Henry Charles Farnes, the son of a stockbroker, was born at Leyton, Essex, on 27 May 1893 and was educated at Merchant Taylors School. He worked as a clerk on the London Stock Exchange before enlisting into the R.N.A.S. and serving as a Petty Officer in 1915. Commissioned into the 11th King’s Royal Rifle Corps In February 1916, he transferred to the R.F.C. in August of the same year and gained his wings at No.1 A.& C.F.S. on 24 November 1916 becoming F.A.I. certificate holder No.3985. Assigned to Scout pilot duties, he crossed to France with 48 Squadron (Bristol F2B’s) on 17 March 1917 and fought his first combat on 5 April. Logbook records, ‘11.15 a.m. F2A 3318, Lt Davis, 13,000 ft, O/Patrol over Douai to Cambrai, attacked and drove down two Huns, drove off two others’. To his diary he added: ‘On O.P. at 4.15 ... no Huns & little Archie. Four machines are missing from ‘A’ Flight ...’ [all victims of the Richtofen Circus]. Operating from the squadron base at Belle View airfield, he flew on regular offensive patrols and notably was involved in a large scale dogfight on 8 April. His diary for Easter Day records: ‘... On O.P. again at 2 p.m. Plenty of H.A. Attacked a formation of 5 H.A. & sent down 1 & dispersed the others unfortunately other H.A. came on the scene & they were about 3 to 1 [against us], but all manoeuvered them off until we reached the lines but as luck would have it poor old Berry was sent to land in Hun land...’ On the evening of 23 April, St George’s Day, he flew a patrol with Halliday and ‘had 3 scraps & brought 1 down in flames’. Next day he wrote: ‘Had a scrap whilst on patrol at 8.40 & brought 1 Hun down. Went to the trenches in the afternoon ... & I brought back one or two souvenirs.’

Personal pocket diary entries for early May continue:
1.5.17 ‘... Drove 1 H.A. down to land ...’
2.5.17 ‘Led a formation.

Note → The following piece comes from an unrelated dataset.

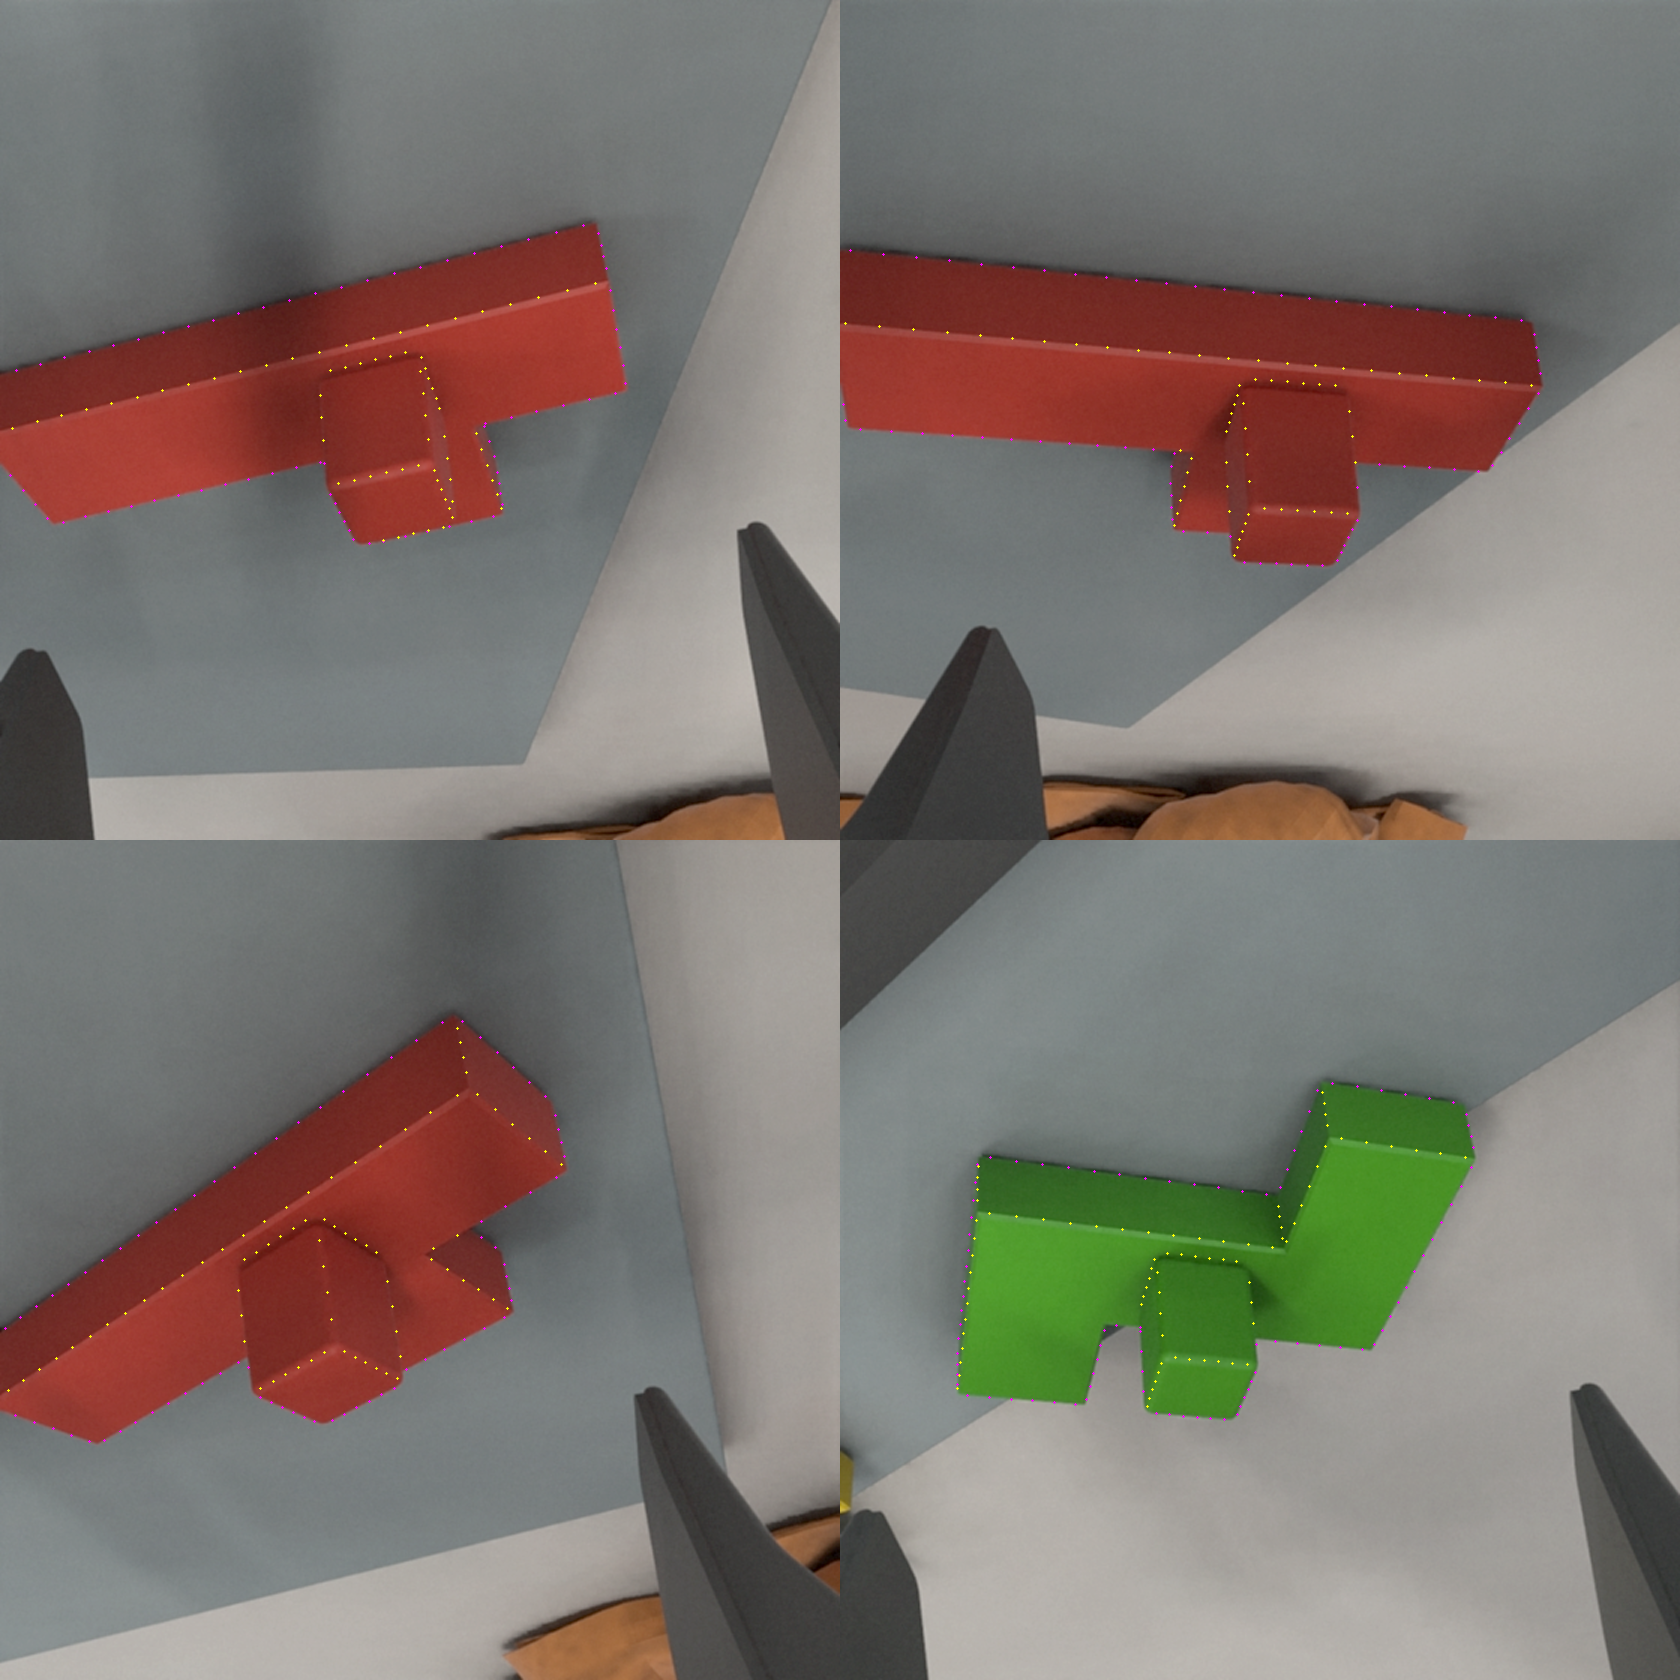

Brought down a two seater Albatros and drove another down to land. Davis and I went up to have a look at the Hun machine I sent down in the morning. There were 19 holes in my prop.’
4.5.17 ‘ Brought back from St Omer a new machine. It was so nose heavy that Davis [obs.] had to climb along the fuselage to enable me to land it. On C.O.P. during afternoon & drove 1 H.A. east & another down by Letts & self. My rudder was shot away by Archie. I managed to get back to aerodrome. Went to dine with the Oxford Hussars in the evening ... had to walk back about 4 miles.’
6.5.17 ‘Visited trenches during evening. Spent night in a upturned German officers’ dugout..’
7.5.17 ‘Saw a BE2 brought down also 1 Hun’
8.5.17 ‘ Motored back to Belle View in afternoon.’
10.5.17 ‘Cowling came off as I was taking off for the evening patrol. Nearly erased.’
11.5.17 ‘Patrol [6.10 p.m.]. Cull went down in flames, Winch[?]ler shot down in Hun land. Binney had his observer shot. I tackled 4 H.A. on 2FE2b’s. A bloody awful day.’

Further remarkable flying logbook entries for the same month include: ‘Shot 1 Albatros 2 seater off Middleton’s tail & 2 Albatros Scouts off Midddleton’s tail’ on the 19th, and on the 23rd, ‘7 H.A. engaged 1 downed by self’. On 13 June, he adds ‘9 H.A. seen 3 engaged 1 driven down’, and finally on the 24th, ‘9 E.A., 3 engaged, 1 sent down out of control’. At the end of June 1917 Farnes was sufffering from a broken tooth and soon afterwards a throat infection. He resumed flying duties on 2 July, but four days later in Bristol F2B A7109, WF, was killed in action with his observer Coporal J.T. Park over Sailly by the German ace Vizefeldwebel Fritz John Jacobsen of Jasta 31, his first out of eight victories.